For cosmetic reasons the gridiron incision is often replaced by a more transverse muscle-splitting incision in a skin crease starting above and medial to the anterior superior iliac spine and extending nearly to the lateral border of the rectus sheath.

T he oblique muscle-cutting incision (Rutherford Morison's) is similar to the gridiron but after incising the external oblique in the line of its fibres the internal oblique and transversus are cut in the same line (not in the line of their own fibres).

Transverse muscle-cutting incisions can be made at or about the level of the umbilicus, cutting the rectus sheaths and the obliques and transversus muscles. The rectus muscle is retracted medially or divided. Lower intercostal nerves run obliquely through the abdominal wall, but more than one is not likely to be cut by this incision.

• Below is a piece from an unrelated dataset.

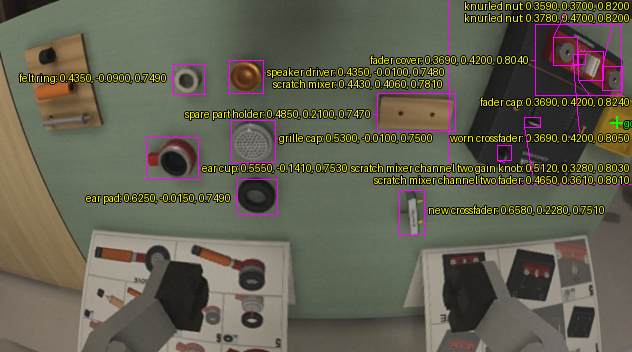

The lower abdominal transverse incision (Pfannenstiel's) is commonly used for approach to the pelvic organs. A skin crease incision is made above the pubic symphysis, just below the hairline, as far as the lateral borders of the rectus sheaths. The anterior layers of the rectus sheaths are divided in the line of the skin incision and flaps dissected off the muscles both upwards and downwards, with the pyramidalis muscles included in the lower flap. The rectus muscles which at this level lie close together are separated to expose transversalis fascia which is incised with the peritoneum, care being taken to avoid the bladder. Transverse division of the rectus muscles gives wider exposure, and the incisions can be extended laterally into the flat muscles.

A lumbar incision is used for extraperitoneal approach to the kidney and upper ureter. The incision extends below the twelfth rib from the lateral border of erector spinae towards the anterior superior iliac spine. Latissimus dorsi and external oblique are incised and their cut edges retracted so that the internal oblique and transversus merging with the lumbar fascia can also be incised. The subcostal nerve deep to internal oblique should be preserved but the vessels can be ligated. The transversalis fascia and extraperitoneal fat in the posterior part of the incision are separated to expose the renal fascia. The peritoneal cavity is not entered. Proper identification of the twelfth rib is essential to avoid entering the pleural cavity, which extends below its medial part (see p. 213).